It’s easy to get impatient with consumer-preference surveys that seem to insist on delineating everything by age, but here’s a well-documented trend that can change a griper’s attitude from crotchety to cheerful: millennials are sticking with traditional print.
This group—consisting of those born roughly between 1980 and 2000—shows a strong affinity for printed books and magazines despite competition from the digital and social media its members grew up with. And, millennials appear to like conventional print for most of the same reasons that the generations ahead of them did (and still do).
Many people in the millennial age bracket are students, and as this article from The Washington Post reports, these scholarly “digital natives” would rather peruse ink on paper than scan pixels on screens when reading for learning and pleasure. Most of the textbooks they buy are printed, and some students even are willing to pay for hard-copy versions of textbooks that they can get free in electronic form. They have found that the e-reading experience often isn’t as absorbing or “sticky” as the old-fashioned kind.
Data from credible sources say the preference is widespread. When Publishing Technology, a content solutions developer, polled 2,000 millennials in the U.S. and the U.K., it found “surprising” evidence that printed books (along with conventional magazines and newspapers) still loom large in the reading habits of 18- to 34-year olds.
The key insight was that although 79% of millennials in the U.S. and 64% in the U.K. had read a printed book in the last 12 months, fewer than half (47%) of the Americans and just 28% of the British had read at least one e-book on a tablet in the same period. (The numbers for reading on mobile phones were even lower.) Not only were millennials spending more time reading printed books than e-books, they also were spending more money to purchase them—mainly in brick-and-mortar bookstores.
This is consistent with the Pew Research Center Internet Project’s finding that while e-reading is on the rise among adults 18 and older, it has a long way to go before it can catch up with the popularity of print.

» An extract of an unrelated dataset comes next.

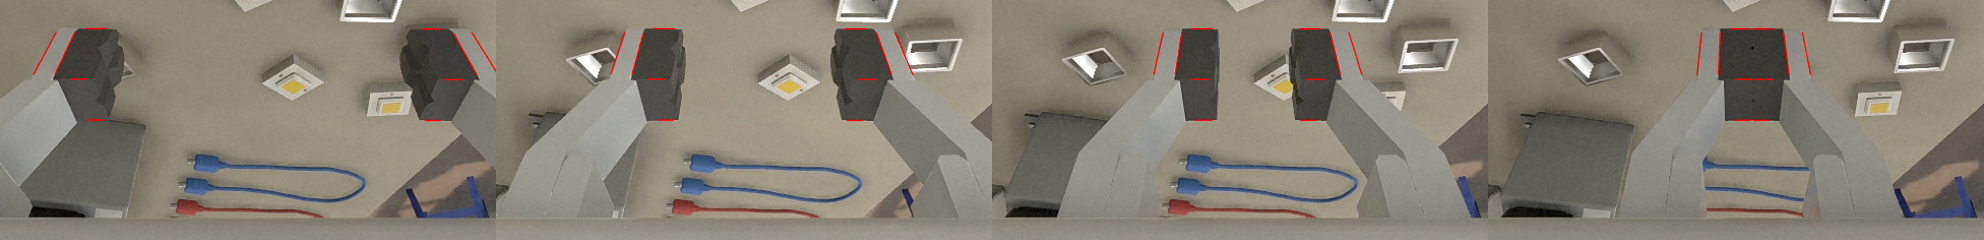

But,p what accounts for the fact that print is aging so well among younger readers?
JWT (formerly J. Walter Thompson) delved into the question in a 2013 research report titled, Embracing Analog: Why Physical Is Hot. Its premise is that as people spend more time with screens, they place increasing value on time spent away from them: “the time we spend with real people and real things.” Digital immersion creates emotional voids that millennials are at least as likely as any other age group to want to fill with the tangible comfort of “real” objects—like books.
Surveys conducted for the report made clear how strong their fondness for the physical is. More millennials (18-35) than GenXers (36-48), Boomers (49-68), and Silents (69+) agreed with the statements, “I like the smell and feel of books” and “I like the smell and feel of magazines.” Only the Silents, and only by two percentage points, agreed more than millennials that “It means more to me if someone gives me a physical book than an e-book.”
“Just about everything we thought we knew about Millennials is wrong,” declares a white paper from Publishing Technology on designing books for this key market segment. “What publishers need to remember when looking at how to reach Millennials is that they are interested in great content, ease of use, authenticity, personal connection to writers and brands, and a trusted brand/site/bookstore/person to help curate that content for them.”
What about printers? They don’t have a role to play in content, branding, or distribution. But, as manufacturers of books, they can and do contribute durability, visual appeal, and tactile satisfaction: qualities that millennials may value above all others in the books they buy. Printers have been keeping books timeless in this way for 500 years—why would age differences stop them now?